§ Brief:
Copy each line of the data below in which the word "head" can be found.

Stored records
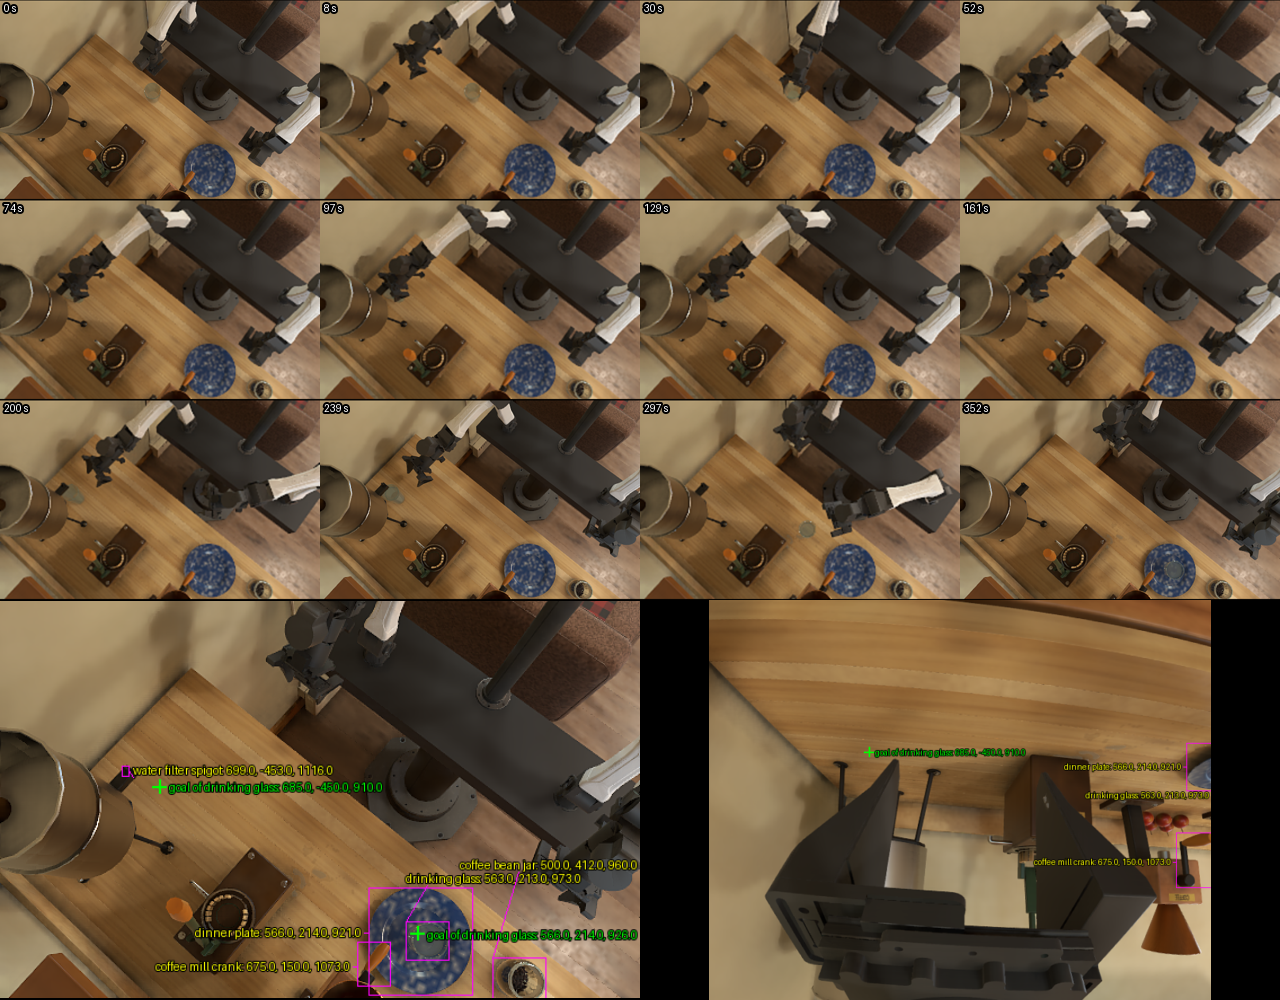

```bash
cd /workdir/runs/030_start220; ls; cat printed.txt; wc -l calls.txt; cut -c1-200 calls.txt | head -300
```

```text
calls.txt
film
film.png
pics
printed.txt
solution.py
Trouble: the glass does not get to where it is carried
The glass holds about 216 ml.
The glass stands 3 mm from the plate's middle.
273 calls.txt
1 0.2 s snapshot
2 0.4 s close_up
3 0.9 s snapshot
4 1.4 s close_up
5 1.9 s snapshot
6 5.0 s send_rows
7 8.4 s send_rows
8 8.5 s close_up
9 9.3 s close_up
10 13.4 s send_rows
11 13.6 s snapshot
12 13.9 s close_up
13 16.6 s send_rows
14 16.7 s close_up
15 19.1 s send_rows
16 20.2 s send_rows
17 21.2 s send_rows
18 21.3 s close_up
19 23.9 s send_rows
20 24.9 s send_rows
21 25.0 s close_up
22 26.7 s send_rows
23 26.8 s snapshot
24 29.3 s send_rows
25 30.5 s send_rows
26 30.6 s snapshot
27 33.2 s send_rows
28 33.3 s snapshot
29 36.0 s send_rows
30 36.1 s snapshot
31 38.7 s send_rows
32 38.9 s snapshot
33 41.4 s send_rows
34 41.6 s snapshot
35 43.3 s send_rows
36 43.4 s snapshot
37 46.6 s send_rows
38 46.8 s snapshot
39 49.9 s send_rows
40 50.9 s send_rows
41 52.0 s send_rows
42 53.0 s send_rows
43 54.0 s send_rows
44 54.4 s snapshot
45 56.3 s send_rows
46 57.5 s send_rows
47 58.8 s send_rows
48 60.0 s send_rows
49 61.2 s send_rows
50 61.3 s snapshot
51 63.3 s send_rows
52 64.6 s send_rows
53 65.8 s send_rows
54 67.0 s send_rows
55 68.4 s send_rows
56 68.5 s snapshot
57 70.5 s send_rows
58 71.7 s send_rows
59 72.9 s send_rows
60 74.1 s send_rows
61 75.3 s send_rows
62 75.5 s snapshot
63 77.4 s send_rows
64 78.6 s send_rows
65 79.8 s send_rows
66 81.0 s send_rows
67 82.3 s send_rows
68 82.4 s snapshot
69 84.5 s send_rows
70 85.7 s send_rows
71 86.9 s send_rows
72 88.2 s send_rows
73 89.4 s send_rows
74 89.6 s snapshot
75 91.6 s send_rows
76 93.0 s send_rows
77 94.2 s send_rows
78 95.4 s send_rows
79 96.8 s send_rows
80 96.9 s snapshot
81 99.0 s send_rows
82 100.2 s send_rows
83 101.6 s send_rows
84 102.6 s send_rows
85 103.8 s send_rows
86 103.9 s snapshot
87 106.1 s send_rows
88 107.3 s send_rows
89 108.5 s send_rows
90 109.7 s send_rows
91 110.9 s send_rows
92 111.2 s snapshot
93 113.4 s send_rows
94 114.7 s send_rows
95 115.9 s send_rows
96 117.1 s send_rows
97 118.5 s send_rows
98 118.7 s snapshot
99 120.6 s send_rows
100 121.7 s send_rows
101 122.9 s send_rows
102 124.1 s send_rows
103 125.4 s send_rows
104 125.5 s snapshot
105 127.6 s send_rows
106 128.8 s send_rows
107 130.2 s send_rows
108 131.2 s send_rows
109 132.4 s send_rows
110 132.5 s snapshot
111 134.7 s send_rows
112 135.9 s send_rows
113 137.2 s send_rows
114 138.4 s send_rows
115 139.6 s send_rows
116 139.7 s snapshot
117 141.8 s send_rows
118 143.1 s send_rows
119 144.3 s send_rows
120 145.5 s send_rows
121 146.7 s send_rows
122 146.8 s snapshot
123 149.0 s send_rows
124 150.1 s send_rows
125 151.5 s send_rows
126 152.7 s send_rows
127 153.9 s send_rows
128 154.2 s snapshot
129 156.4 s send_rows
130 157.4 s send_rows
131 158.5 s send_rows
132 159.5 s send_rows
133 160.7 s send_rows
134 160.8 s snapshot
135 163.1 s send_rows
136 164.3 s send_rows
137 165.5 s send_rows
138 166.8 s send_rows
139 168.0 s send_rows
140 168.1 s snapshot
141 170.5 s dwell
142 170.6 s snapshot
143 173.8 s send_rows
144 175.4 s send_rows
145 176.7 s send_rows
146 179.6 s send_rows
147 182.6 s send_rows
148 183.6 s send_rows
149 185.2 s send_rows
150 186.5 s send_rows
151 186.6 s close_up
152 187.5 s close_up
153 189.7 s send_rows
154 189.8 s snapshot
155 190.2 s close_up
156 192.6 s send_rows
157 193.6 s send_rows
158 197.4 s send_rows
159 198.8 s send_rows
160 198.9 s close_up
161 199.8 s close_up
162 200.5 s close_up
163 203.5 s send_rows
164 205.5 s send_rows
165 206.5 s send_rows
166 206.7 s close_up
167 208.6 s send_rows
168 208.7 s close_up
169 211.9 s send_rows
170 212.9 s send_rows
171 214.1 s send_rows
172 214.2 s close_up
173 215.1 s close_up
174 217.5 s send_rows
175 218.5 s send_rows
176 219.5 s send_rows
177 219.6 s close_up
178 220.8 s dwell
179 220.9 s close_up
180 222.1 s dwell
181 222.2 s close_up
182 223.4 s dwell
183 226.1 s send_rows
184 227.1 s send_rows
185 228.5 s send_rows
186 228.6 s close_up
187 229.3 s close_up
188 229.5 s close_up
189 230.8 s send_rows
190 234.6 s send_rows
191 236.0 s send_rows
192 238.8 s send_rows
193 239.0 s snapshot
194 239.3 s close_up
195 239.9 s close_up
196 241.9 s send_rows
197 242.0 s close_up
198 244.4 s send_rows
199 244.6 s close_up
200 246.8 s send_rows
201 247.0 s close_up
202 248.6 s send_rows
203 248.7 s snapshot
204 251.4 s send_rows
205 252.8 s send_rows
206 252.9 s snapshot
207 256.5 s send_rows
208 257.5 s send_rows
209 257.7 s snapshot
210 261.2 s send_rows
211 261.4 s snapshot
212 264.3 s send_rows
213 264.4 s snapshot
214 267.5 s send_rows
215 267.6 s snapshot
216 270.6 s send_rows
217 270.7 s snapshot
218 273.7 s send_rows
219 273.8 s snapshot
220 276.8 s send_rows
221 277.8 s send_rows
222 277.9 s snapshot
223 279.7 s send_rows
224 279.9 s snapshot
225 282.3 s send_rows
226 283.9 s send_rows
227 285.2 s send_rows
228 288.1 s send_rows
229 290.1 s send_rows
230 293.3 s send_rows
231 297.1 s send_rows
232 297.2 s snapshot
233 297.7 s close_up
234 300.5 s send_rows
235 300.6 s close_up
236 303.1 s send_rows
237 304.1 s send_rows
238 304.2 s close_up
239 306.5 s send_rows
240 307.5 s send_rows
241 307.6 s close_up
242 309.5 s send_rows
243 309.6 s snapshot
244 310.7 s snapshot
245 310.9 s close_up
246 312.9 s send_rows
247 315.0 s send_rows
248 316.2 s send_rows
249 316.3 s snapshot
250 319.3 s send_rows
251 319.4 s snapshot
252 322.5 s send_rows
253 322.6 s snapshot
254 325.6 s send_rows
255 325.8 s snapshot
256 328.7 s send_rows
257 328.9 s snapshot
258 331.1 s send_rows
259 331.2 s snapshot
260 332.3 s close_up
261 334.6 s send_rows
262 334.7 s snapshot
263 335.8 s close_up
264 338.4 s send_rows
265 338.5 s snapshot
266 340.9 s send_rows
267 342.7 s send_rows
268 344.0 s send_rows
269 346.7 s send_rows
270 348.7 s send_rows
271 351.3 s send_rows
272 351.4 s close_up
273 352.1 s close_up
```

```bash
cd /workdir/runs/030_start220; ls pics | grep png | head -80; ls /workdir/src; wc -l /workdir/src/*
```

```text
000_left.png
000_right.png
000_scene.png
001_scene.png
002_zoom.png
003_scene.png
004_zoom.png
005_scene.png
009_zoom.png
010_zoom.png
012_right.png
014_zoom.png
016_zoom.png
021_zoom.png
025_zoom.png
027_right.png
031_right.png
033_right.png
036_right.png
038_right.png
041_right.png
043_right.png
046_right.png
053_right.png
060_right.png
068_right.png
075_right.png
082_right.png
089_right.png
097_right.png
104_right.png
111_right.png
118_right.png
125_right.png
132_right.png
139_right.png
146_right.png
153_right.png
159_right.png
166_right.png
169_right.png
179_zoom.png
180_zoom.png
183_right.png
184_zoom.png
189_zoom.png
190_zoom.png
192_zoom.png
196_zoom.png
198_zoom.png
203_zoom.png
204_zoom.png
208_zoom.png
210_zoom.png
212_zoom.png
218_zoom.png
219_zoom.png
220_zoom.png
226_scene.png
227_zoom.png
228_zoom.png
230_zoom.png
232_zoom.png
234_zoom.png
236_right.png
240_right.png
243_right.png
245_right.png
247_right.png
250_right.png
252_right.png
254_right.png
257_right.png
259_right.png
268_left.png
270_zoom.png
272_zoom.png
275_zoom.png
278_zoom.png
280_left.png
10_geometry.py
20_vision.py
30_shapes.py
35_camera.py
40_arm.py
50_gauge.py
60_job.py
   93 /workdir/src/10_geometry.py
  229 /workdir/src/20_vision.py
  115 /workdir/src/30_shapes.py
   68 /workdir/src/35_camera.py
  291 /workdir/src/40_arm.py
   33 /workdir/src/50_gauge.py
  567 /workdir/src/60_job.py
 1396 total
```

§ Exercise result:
cd /workdir/runs/030_start220; ls; cat printed.txt; wc -l calls.txt; cut -c1-200 calls.txt | head -300
cd /workdir/runs/030_start220; ls pics | grep png | head -80; ls /workdir/src; wc -l /workdir/src/*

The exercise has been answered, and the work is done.